Tied to the question of narrative, which has been fundamental to visual art for millenniums, is the no less fundamental matter of emotional engagement. For some reason this was never a priority for video artists. (Bill Viola is a rare exception.) The makers of music videos, by contrast, have never been afraid of it. Who will forget the simplicity and emotional force of Sinead O’Connor singing Prince’s Nothing Compares 2 U straight to camera in 1990? Or the gorgeous, nostalgia-infused visuals accompanying Silverchair’s After All These Years, with its hand-held camerawork, blurry sunspots and backlit scenes from a long-ago road trip?


More recently, there was the amazing spectacle of a video made to go with a song by Sick Puppies. (It was created independently of the band and posted on YouTube.)

The set-up was facile: a man holding up a sign saying Free Hugs in Sydney’s Pitt Street Mall. The resulting video was one of the funniest and most poignant in recent memory, and a worldwide hit on YouTube.

But even when the music is about detachment and numbness — as a lot of great recent music is — music video makers find ways of matching this with visuals that have emotional force. One thinks of the visuals accompanying Radiohead songs such as Bulletproof, which uses the most rudimentary form of animation; or the short animations known as blips, inspired by Stanley Donwood’s artwork, accompanying tracks from the same band’s Kid A (especially good is the blip for Motion Picture Soundtrack).

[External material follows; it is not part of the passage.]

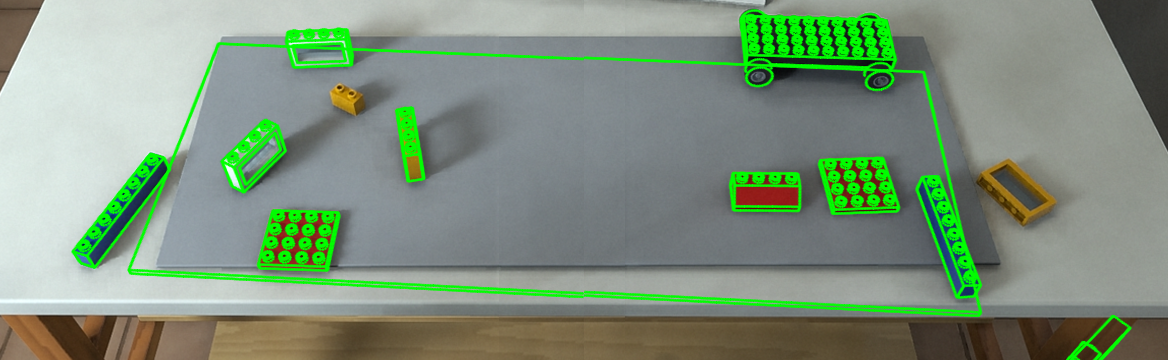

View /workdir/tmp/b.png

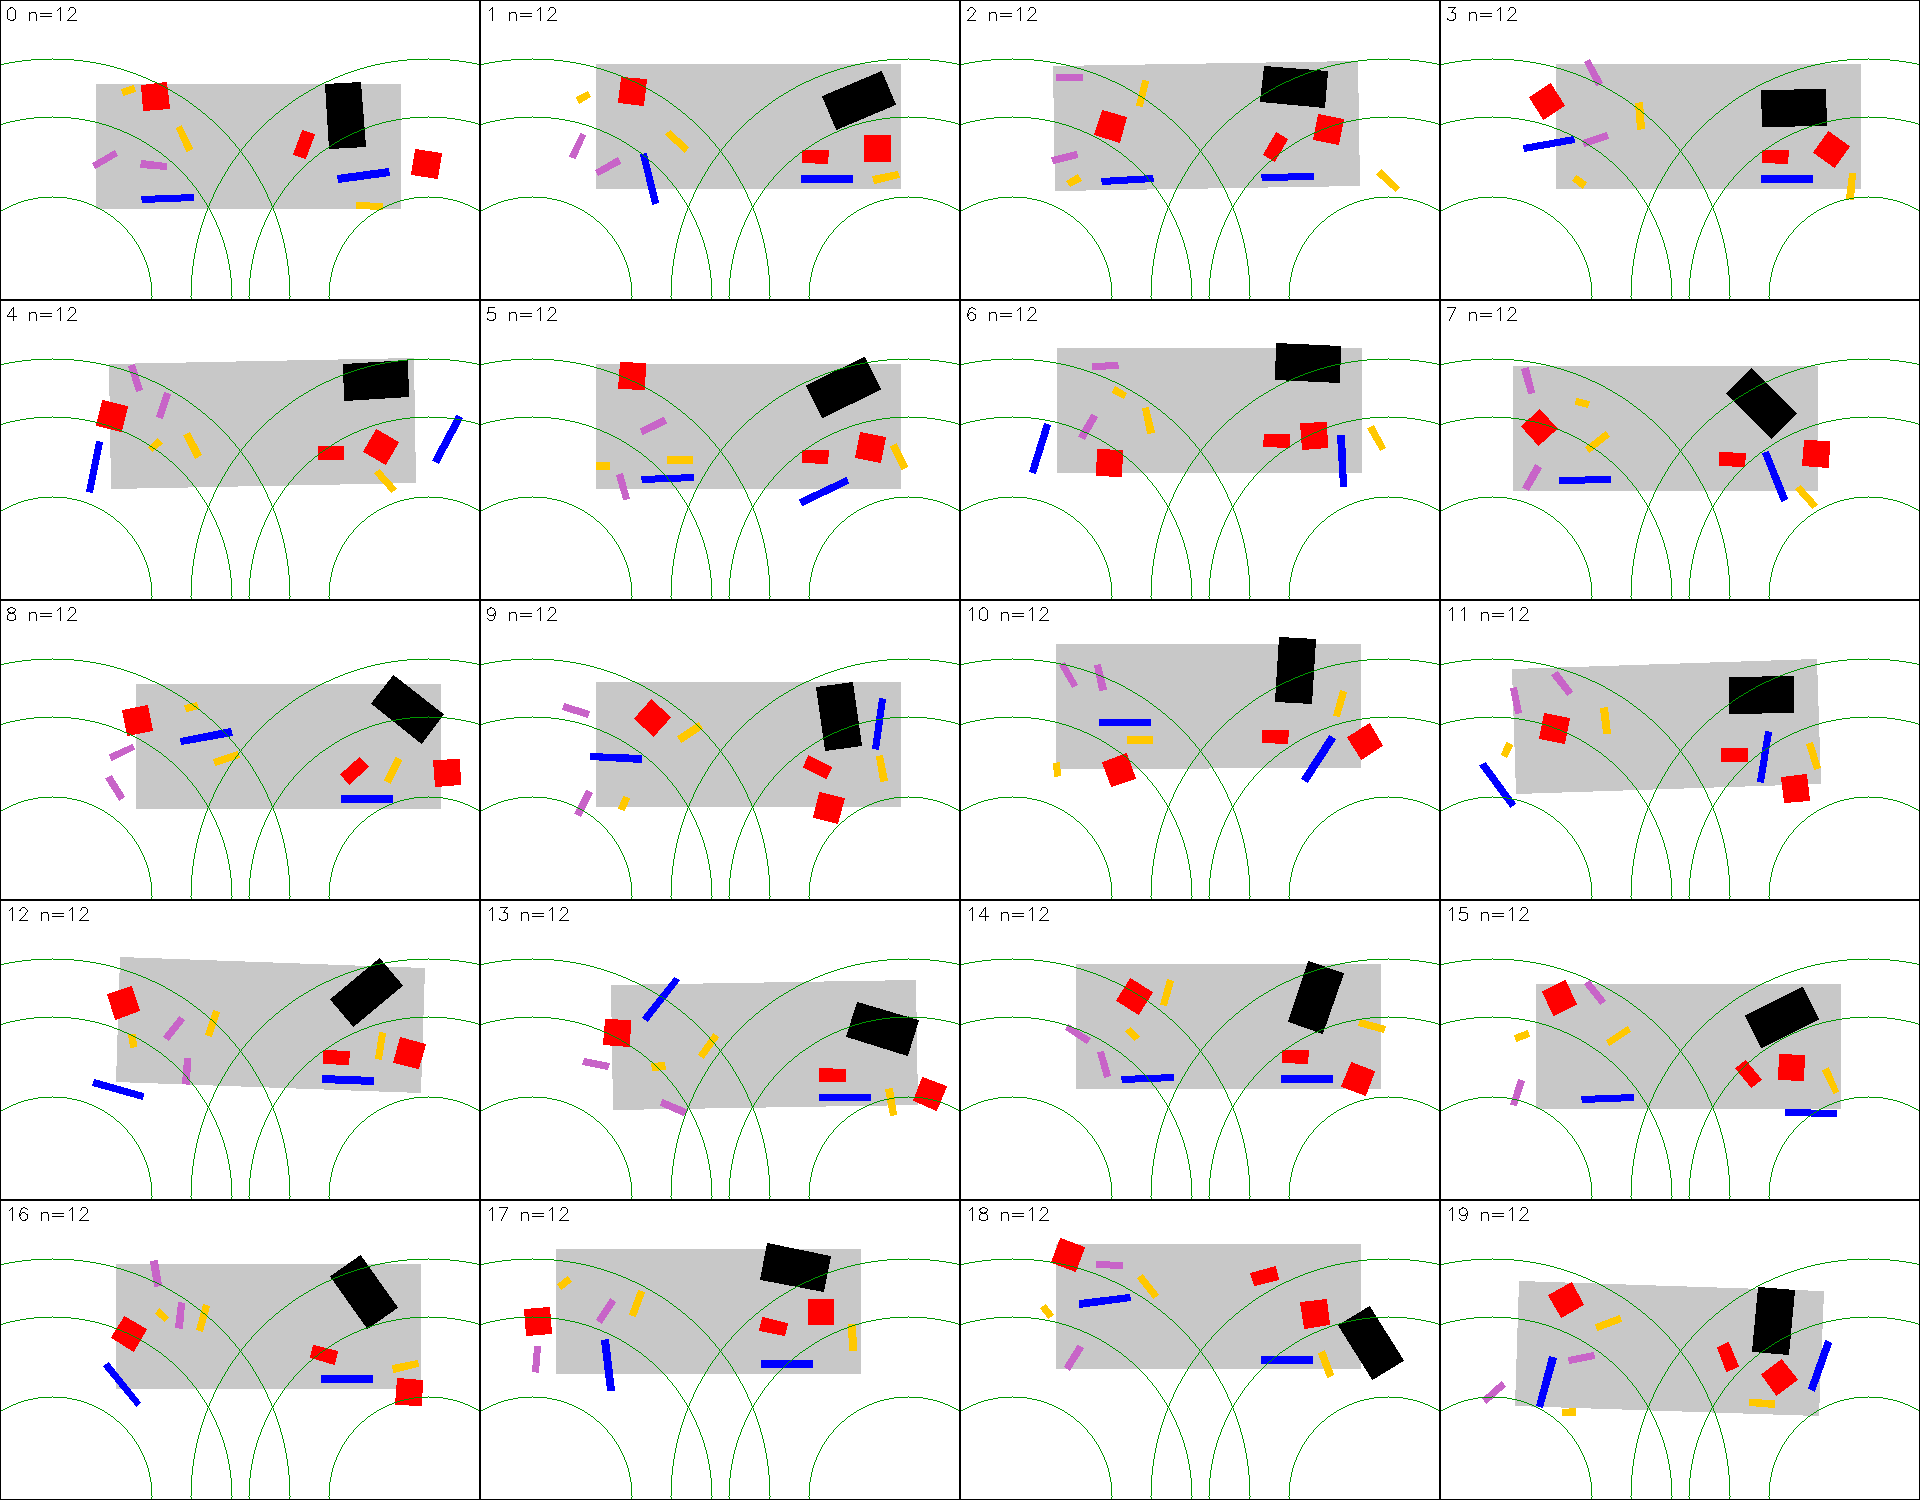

I think contemporary video artists are increasingly opening themselves to the inventiveness and originality of music videos. They are becoming more interested in storytelling and less afraid of emotional subject matter. There are many examples, but Finland’s Eija-Liisa Ahtila and Germany’s Candice Breitz spring to mind.

Recent years have seen the boundaries between the two fields blurring. Doug Aitken, for instance, a superstar of contemporary video art, has used Andre Benjamin, from the rap group Outkast, in one of his multi-screen video installations. And Matthew Barney, perhaps the most ambitious video artist of all, has teamed up with his wife Bjork on projects that not only advance his own highly evolved concerns but seem like a natural extension of Bjork’s radical visual style, as seen in her music videos.

It may be that, despite a recent revival, the golden era of music videos is over. MTV, still the field’s most powerful arbiter, devotes less airtime to playing videos, preferring more traditional television shows. Record companies are still throwing millions of dollars into making music videos — their biggest stars demand it — but most of it is wasted money, since an ever-diminishing number of videos make it on to MTV’s high-rotation playlists. Whether YouTube will take up the slack remains to be seen, but it’s starting to happen as stars such as Lil Wayne release videos straight to the internet.

What’s my favourite music video? Without question, the clip accompanying Outkast’s 2003 hit Hey Ya!. It’s a spoof of the Beatles’ 1964 appearance on The Ed Sullivan Show, in which lead singer Benjamin plays all the characters in the band, from the snarling, sexed-up drummer to the shyly smiling guitarist and the back-up singers dressed hilariously in jockey silks. It’s not deep, it’s not arty, it’s just sublimely funny, sexy, and jubilant. Call me shallow, but I never tire of watching it.